Ex-player starts petition to remove name of Doak Campbell
Former Florida State player starts petition to rename football stadium
Posted at 6:06 AM, Jun 22, 2020
and last updated 2020-06-23 05:50:20-04

TALLAHASSEE, Fla. — The president of Florida State University said Monday he will consider growing calls to change the name of the football stadium.

"I have been following with great interest the petitions circulating on social media asserting that Doak S. Campbell, FSU's president in 1947 during its transition from the Florida State College for Women, resisted integration and asking that the stadium no longer bear his name," President John Thrasher wrote on Twitter. "I have asked athletics director David Coburn to immediately review this issue and make recommendations to me. I look forward to receiving his report soon."

Kendrick Scott, who played for the Seminoles from 1991-94, created the online petition Friday to rename Bobby Bowden Field at Doak S. Campbell Stadium. The petition had more than 2,200 signatures as of Monday night.

Campbell served as president of Florida State University during its transition from an all-female campus and was instrumental in getting the football stadium built, but his pro-segregationist views are also well-documented.

Scott said in the petition that Campbell's "non-inclusive views of blacks as a segregationist is divisive, therefore his name should be removed from a stadium that has been home to many black football players helping to build the school and the tradition to what it has become today: a national treasure."

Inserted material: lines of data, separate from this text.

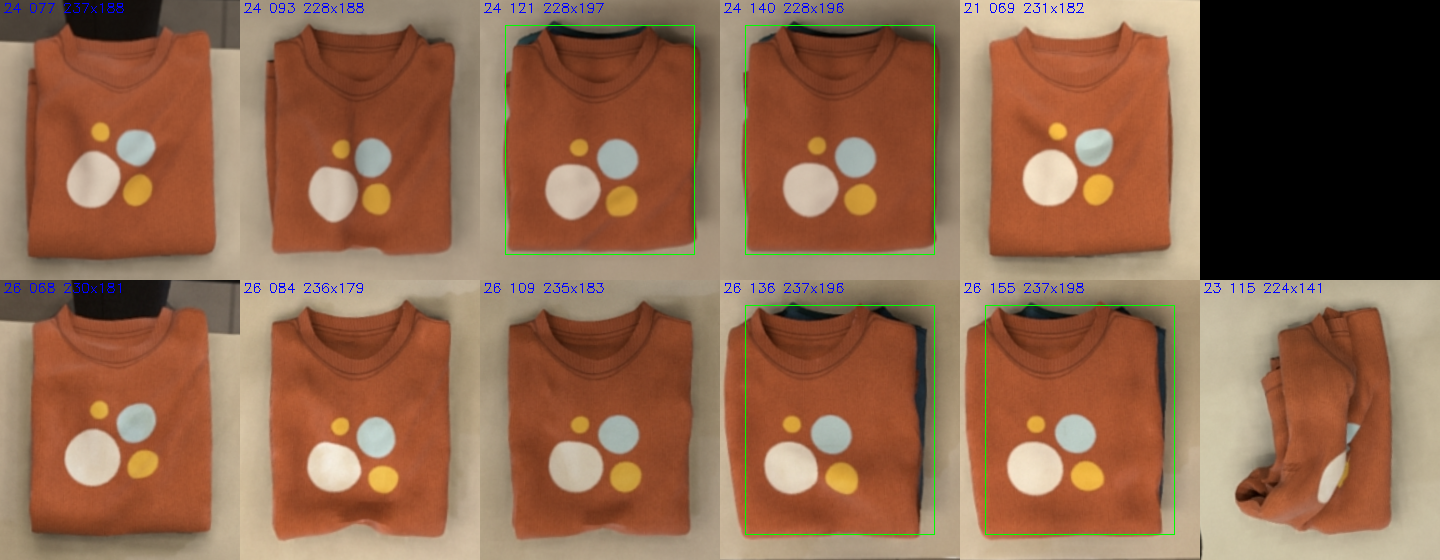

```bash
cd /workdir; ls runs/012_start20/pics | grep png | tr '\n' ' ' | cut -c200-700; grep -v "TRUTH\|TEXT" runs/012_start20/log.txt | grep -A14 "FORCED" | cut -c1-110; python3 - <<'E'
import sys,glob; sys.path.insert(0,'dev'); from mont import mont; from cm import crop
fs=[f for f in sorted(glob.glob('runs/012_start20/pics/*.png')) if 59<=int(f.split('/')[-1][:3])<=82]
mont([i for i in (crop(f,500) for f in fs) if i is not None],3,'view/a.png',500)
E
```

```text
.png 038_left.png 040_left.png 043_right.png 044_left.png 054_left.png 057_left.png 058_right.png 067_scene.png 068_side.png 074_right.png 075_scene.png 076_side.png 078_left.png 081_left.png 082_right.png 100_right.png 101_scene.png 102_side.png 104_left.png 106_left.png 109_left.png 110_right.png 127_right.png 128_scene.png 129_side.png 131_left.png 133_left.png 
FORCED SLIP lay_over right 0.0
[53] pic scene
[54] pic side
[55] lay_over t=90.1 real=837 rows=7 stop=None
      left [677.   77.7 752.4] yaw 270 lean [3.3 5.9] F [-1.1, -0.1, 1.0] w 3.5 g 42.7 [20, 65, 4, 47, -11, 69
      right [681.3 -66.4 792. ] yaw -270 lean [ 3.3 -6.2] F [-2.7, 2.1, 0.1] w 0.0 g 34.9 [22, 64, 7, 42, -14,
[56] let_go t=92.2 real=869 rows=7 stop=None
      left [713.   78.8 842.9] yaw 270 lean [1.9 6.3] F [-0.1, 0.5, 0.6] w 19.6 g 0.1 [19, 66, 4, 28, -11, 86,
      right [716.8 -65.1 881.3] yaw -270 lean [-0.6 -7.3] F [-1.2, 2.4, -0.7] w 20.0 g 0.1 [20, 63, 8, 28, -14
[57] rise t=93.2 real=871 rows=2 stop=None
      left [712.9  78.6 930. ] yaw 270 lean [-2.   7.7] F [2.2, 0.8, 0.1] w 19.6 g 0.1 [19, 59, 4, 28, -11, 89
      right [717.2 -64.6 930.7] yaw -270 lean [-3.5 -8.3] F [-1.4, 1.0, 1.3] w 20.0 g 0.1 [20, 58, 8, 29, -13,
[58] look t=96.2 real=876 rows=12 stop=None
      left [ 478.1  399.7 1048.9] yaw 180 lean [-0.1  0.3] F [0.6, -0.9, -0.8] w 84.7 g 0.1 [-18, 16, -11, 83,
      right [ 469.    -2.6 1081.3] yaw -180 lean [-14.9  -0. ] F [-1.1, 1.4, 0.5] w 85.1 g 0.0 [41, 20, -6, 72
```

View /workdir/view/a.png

The former linebacker suggested that the stadium should instead be named after longtime former FSU coach Bobby Bowden, who helped make the Seminoles a national power, winning two national championships and 12 Atlantic Coast Conference titles.

Although the field was dedicated in Bowden's name in 2004, Scott called for the field to be renamed after former quarterback Charlie Ward, the school's first Heisman Trophy winner.

Thrasher has a history of following through on calls for change to campus names and markers. He followed a student panel's recommendation to remove a statue of Francis Eppes, a slave owner and the grandson of Thomas Jefferson, and asked the Florida Legislature to remove B.K. Roberts' name from the College of Law building.